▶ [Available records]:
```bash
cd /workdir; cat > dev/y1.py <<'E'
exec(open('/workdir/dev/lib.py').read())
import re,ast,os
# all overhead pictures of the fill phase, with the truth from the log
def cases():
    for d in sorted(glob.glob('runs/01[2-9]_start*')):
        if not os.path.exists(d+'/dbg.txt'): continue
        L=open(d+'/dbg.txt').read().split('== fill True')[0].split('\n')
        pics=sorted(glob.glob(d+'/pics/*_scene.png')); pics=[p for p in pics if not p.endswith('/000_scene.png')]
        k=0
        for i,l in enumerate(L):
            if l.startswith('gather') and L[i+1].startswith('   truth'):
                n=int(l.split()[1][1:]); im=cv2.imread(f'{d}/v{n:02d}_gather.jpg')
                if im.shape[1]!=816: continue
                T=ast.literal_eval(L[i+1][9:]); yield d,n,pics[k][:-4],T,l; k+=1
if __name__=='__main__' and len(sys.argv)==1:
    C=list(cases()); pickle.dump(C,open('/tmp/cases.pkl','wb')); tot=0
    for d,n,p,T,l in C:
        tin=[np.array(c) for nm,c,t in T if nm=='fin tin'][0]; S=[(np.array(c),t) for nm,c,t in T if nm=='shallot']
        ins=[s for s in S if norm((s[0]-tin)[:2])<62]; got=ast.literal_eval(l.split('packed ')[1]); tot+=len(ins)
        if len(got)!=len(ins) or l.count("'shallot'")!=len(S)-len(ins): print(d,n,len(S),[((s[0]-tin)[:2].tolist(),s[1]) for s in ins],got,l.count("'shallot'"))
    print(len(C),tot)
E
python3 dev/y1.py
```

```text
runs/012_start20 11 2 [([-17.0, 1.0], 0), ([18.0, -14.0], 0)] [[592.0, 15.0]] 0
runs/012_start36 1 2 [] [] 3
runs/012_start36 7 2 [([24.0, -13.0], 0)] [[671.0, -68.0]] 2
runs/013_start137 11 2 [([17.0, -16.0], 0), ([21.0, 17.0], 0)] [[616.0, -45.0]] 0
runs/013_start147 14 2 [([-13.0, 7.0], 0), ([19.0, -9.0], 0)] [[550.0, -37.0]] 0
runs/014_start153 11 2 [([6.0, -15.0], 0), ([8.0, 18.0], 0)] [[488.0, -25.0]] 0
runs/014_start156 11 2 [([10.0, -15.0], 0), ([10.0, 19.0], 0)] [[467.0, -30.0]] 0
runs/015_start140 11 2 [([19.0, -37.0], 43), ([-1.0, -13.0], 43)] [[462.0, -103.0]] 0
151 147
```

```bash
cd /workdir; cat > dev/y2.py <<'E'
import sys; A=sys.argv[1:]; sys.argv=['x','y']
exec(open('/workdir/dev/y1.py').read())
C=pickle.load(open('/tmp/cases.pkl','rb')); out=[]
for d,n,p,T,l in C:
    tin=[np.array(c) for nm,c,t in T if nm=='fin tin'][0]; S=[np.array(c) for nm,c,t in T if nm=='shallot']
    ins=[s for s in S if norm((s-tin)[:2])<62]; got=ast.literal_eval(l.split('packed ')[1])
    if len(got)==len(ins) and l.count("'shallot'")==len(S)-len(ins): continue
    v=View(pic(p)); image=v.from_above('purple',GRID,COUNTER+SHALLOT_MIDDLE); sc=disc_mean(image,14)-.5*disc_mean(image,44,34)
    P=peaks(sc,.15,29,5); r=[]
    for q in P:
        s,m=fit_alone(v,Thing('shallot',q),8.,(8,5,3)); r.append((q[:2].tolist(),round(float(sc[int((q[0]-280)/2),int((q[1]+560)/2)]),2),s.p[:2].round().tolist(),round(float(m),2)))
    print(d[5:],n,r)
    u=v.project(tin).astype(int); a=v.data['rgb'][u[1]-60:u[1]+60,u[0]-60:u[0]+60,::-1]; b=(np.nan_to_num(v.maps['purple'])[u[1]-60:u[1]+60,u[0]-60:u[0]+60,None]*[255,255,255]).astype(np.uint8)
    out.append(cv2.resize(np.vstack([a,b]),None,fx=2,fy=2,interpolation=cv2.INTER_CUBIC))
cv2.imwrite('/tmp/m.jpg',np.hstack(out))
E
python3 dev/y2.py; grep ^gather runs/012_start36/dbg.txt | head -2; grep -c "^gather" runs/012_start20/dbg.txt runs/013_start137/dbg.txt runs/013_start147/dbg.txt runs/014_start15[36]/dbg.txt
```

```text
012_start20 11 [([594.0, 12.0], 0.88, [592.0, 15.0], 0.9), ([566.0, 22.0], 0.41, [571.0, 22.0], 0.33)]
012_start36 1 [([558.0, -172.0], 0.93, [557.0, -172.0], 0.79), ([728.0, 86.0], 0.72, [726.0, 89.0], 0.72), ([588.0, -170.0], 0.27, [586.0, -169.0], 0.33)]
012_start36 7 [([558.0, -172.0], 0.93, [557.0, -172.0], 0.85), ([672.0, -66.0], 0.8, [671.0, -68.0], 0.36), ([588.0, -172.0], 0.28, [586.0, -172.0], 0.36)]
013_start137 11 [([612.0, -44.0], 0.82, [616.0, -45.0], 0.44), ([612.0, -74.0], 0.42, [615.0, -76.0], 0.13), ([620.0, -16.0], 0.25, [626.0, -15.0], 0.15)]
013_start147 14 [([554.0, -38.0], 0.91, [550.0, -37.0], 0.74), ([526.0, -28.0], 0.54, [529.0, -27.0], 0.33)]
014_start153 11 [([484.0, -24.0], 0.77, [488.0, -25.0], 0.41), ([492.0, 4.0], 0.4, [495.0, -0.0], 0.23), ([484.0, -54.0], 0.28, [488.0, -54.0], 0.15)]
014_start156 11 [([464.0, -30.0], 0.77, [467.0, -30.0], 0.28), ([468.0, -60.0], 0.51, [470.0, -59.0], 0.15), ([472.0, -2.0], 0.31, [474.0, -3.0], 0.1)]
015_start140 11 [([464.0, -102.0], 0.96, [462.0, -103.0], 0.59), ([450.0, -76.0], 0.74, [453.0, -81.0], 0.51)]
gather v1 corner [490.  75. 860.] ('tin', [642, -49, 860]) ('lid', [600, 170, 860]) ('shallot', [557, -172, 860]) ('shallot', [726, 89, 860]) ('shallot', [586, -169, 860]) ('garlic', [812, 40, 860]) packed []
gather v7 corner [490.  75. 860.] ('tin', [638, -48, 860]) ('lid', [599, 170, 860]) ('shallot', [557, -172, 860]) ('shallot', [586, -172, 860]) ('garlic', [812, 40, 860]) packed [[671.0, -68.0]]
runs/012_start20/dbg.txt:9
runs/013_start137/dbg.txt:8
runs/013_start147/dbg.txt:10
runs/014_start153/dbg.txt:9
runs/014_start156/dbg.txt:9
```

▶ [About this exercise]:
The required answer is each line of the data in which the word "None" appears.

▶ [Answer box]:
    u=v.project(tin).astype(int); a=v.data['rgb'][u[1]-60:u[1]+60,u[0]-60:u[0]+60,::-1]; b=(np.nan_to_num(v.maps['purple'])[u[1]-60:u[1]+60,u[0]-60:u[0]+60,None]*[255,255,255]).astype(np.uint8)
    out.append(cv2.resize(np.vstack([a,b]),None,fx=2,fy=2,interpolation=cv2.INTER_CUBIC))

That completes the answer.